Ribociclib Inhibits P-gp-Mediated Multidrug Resistance in Human Epidermoid Carcinoma Cells

Abstract

The efficacy of cancer chemotherapy can be attenuated or abrogated by multidrug resistance (MDR) in cancer cells. In this study, we determined the effect of the CDK4/6 inhibitor, ribociclib (or LEE011), on P-glycoprotein (P-gp)-mediated MDR in the human epidermoid carcinoma MDR cell line, KB-C2, which is widely used for studying P-gp-mediated MDR in cancers. The incubation of KB-C2 cells with ribociclib (3-9 µM) increased the efficacy of colchicine, a substrate for P-gp. The cell expression of P-gp was down-regulated at both translation and transcription levels. Furthermore, ribociclib produced a 3.5-fold increase in the basal activity of P-gp ATPase, and the concentration required to increase basal activity by 50% (EC₅₀) was 0.04 μM. Docking studies indicated that ribociclib interacted with the drug-substrate binding site of P-gp. The short-term and long-term intracellular accumulation of doxorubicin greatly increased in the KB-C2 cells co-cultured with ribociclib, indicating ribociclib inhibited the drug efflux activity of P-gp. The results of our study indicate that LEE011 may be a potential agent for combined therapy of the cancers with P-gp mediated MDR.

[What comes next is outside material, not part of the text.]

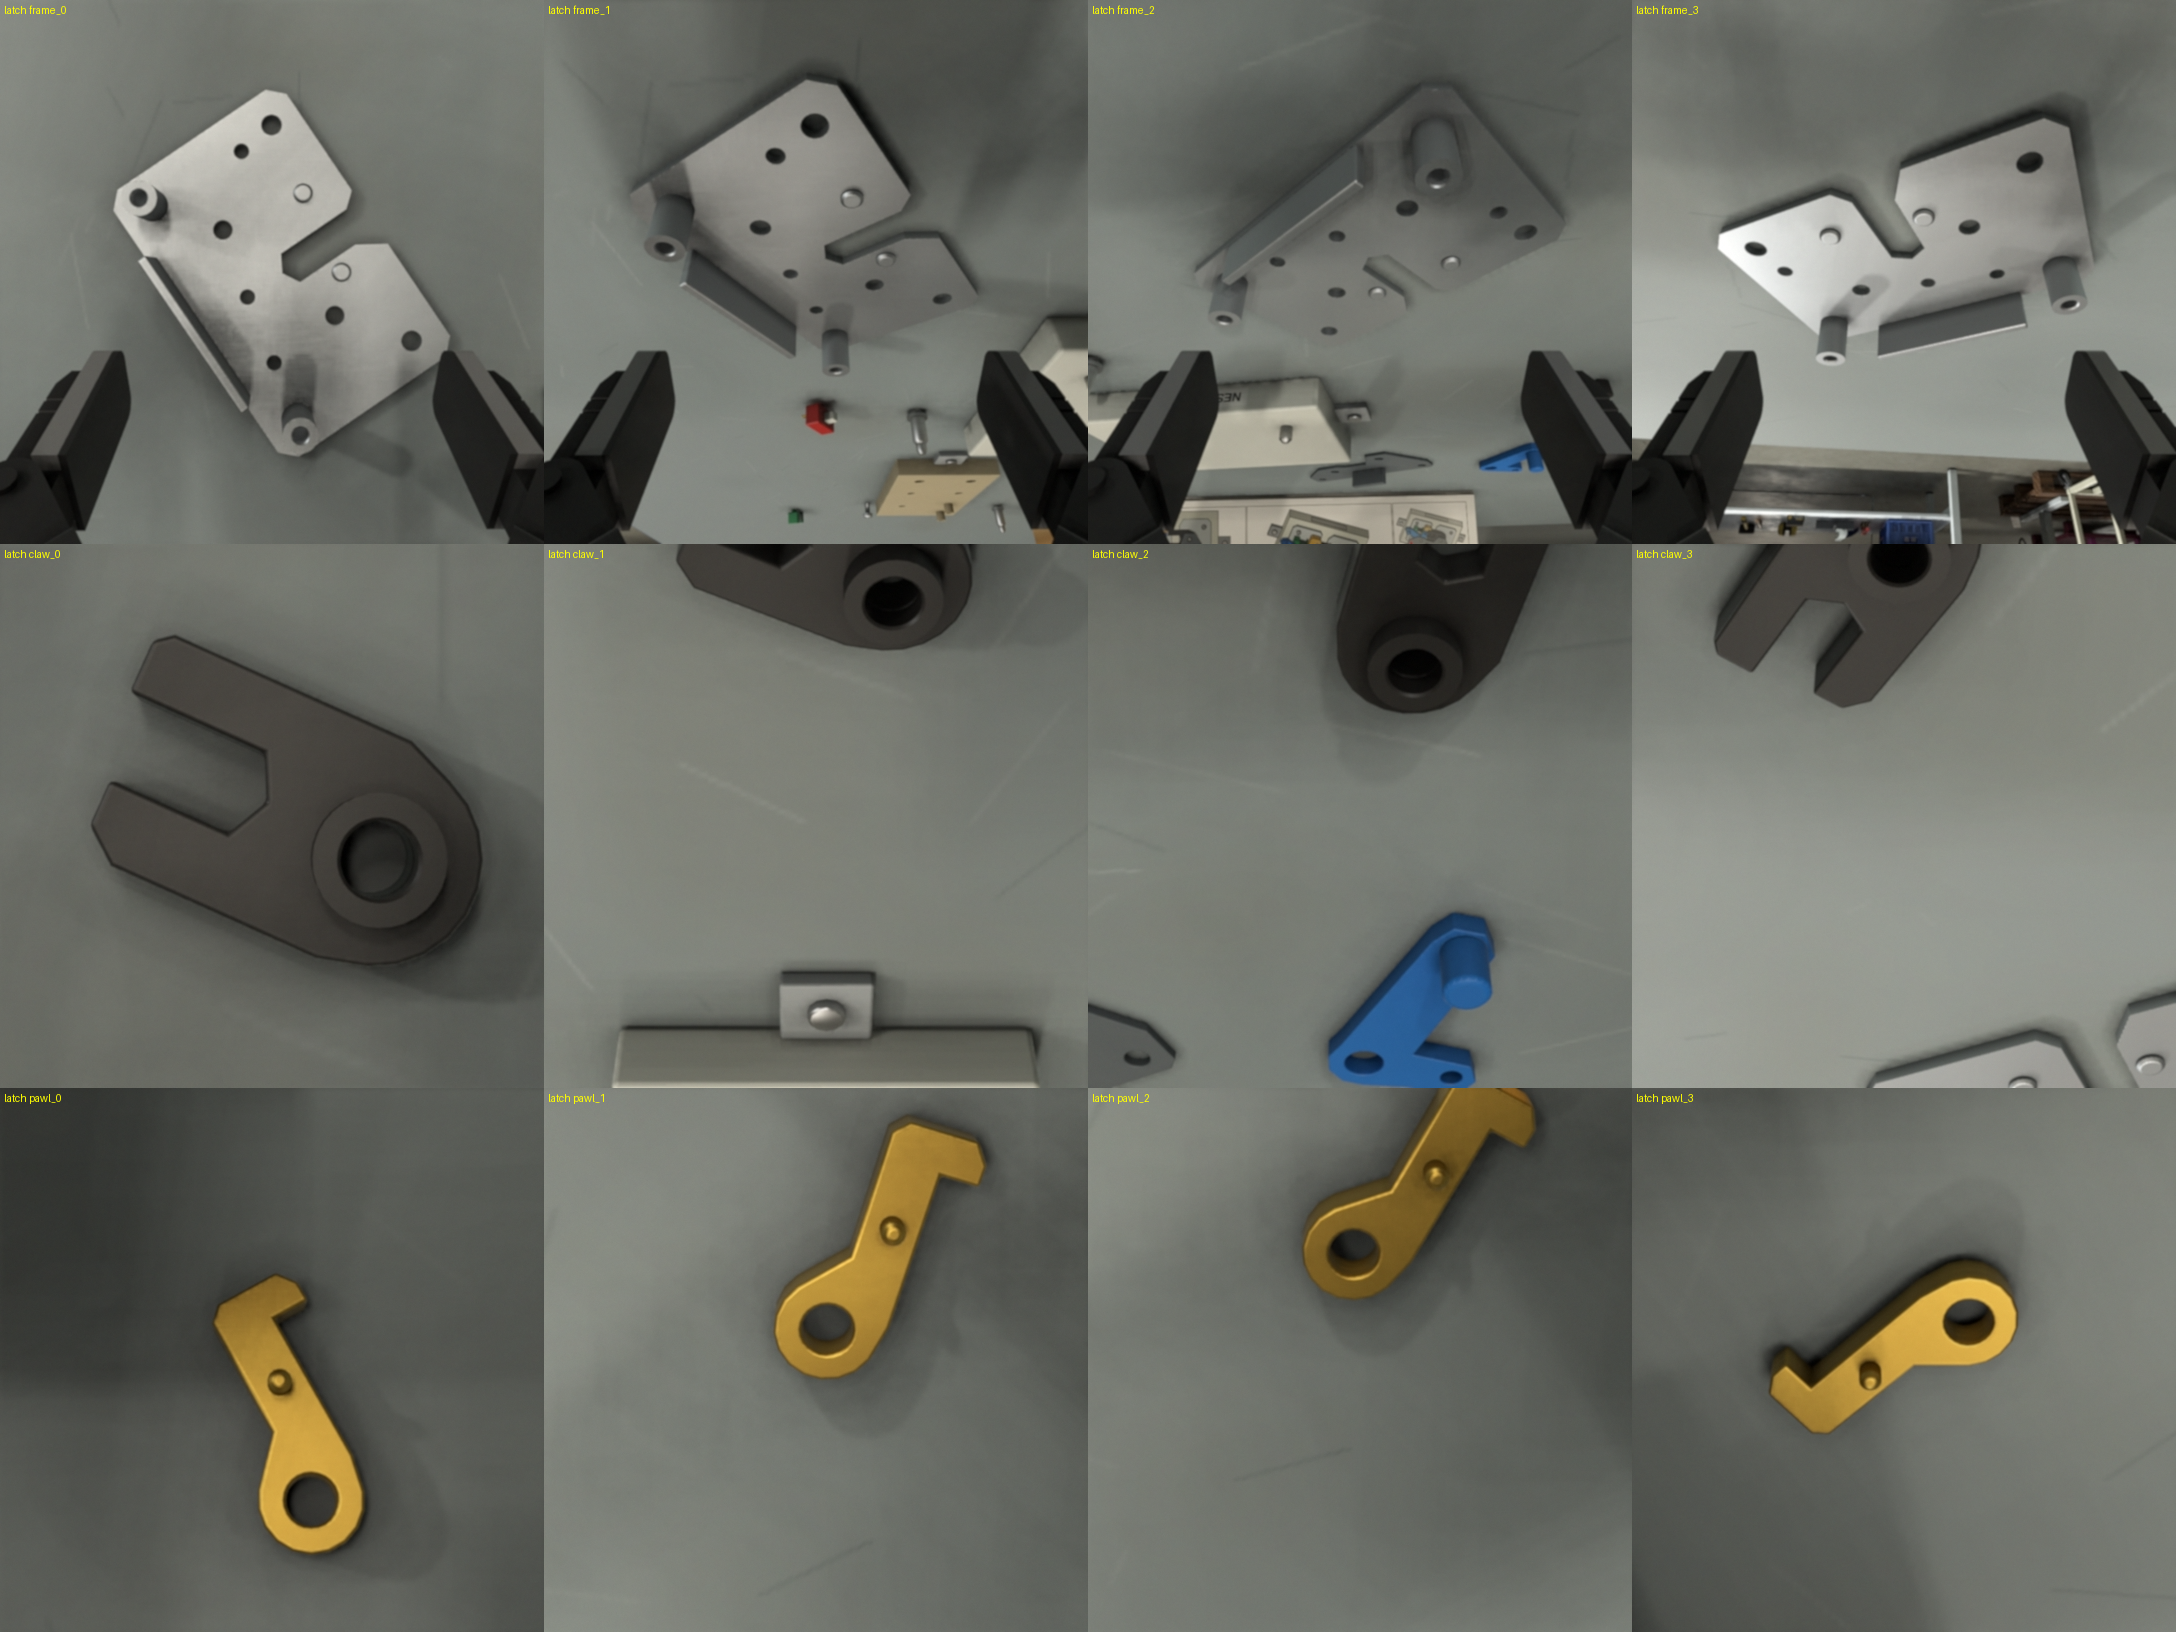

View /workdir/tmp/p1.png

Keywords: CDKs 4 and 6; P-glycoprotein (ABCB1 protein); cancer; cyclin dependent kinases; multidrug resistance (MDR); ribociclib-LEE011.

FIGURE 1

Reversal effect of ribociclib on MDR in KB-C2 cell line. Ribociclib reverses MDR in KB-C2 cells but does not significantly affect the efficacy of colchicine in the parental KB-3-1 cells. Ribociclib at 9 µM significantly decreased the IC₅₀ of colchicine in KB-C2 cancer cells (p < 0.05).

FIGURE 2

ABCB1 expression deviation between the robociclib/LEE011 treated KB-C2 cells and the robociclib non-treated KB-C2 cells. (A) Western blot indicated that P-gp expression was significantly downregulated by incubating the cells with 9 µM of ribociclib for 48 h (B) ABCB1 mRNA level was analyzed by RT-q-PCR, using GAPDH mRNA as the inner reference. The cells without robociclib treatment were set as control.

FIGURE 3

Structural basis for the interaction of ribociclib with P-gp. Docking analysis of the 3-dimentional structure of the ribociclib-P-gp complex were performed using HEX 8.0 software. (A) Ribociclib interacted with the NBD domain near the interface at the inner side. (B) The magnified region showing the amino groups that interact with ribociclib (C, D) Spatial structure and charge distributions of the site that binds ribociclib.

FIGURE 4

A 3-D structural model showing the electrostatic interaction between ribociclib and P-gp. Under physiological conditions, the N,N-dimethylamide cluster is positively charged and may bind to a cavity containing E273 and E1129 with negative charges due to the dissociation of hydrogen protons from the carboxyl group at neutral or higher pH values.

FIGURE 5

The interaction between ribociclib and the P-gp transporter alters the ATPase activity of P-gp and drug efflux activity in KB-C2 cells. (A) ATPase activity of P-gp following incubation with ribociclib. (B) A comparison of the drug accumulation in MDR KB-C2 cells over-expressing P-gp and the drug sensitive KB-3-1 cells in the presence or absence of ribociclib. The cells were co-cultured with ribociclib (9 µM) and Dox (0.2 µM) for 2 h. The level of Dox fluorescence was measured at 550 nm. (C) A Scheme showing that ribociclib alters ATPase activity and drug efflux by interacting with the P-gp transporter.

FIGURE 6

Ribociclib significantly increases the accumulation of doxorubicin (Dox) in KB-C2 cells after 72 h of incubation, producing apoptosis or necrosis. KB-C2 and parental KB-3-1 cells were co-cultured with doxorubicin (1 µM for KB-C2 and 0.1 µM for KB-3-1) and ribociclib 1 (9 µM) for 72 h. The cells incubated with vehicle were used as controls. The fluorescence of Dox was imaged using fluorescent microscopy (set to the red fluorescent channel). The schematic figure shows that ribociclib increases the accumulation of Dox by 1) decreasing its efflux, which increases apoptosis and 2) downregulating the levels of P-gp protein expression which also increases the intracellular levels of Dox.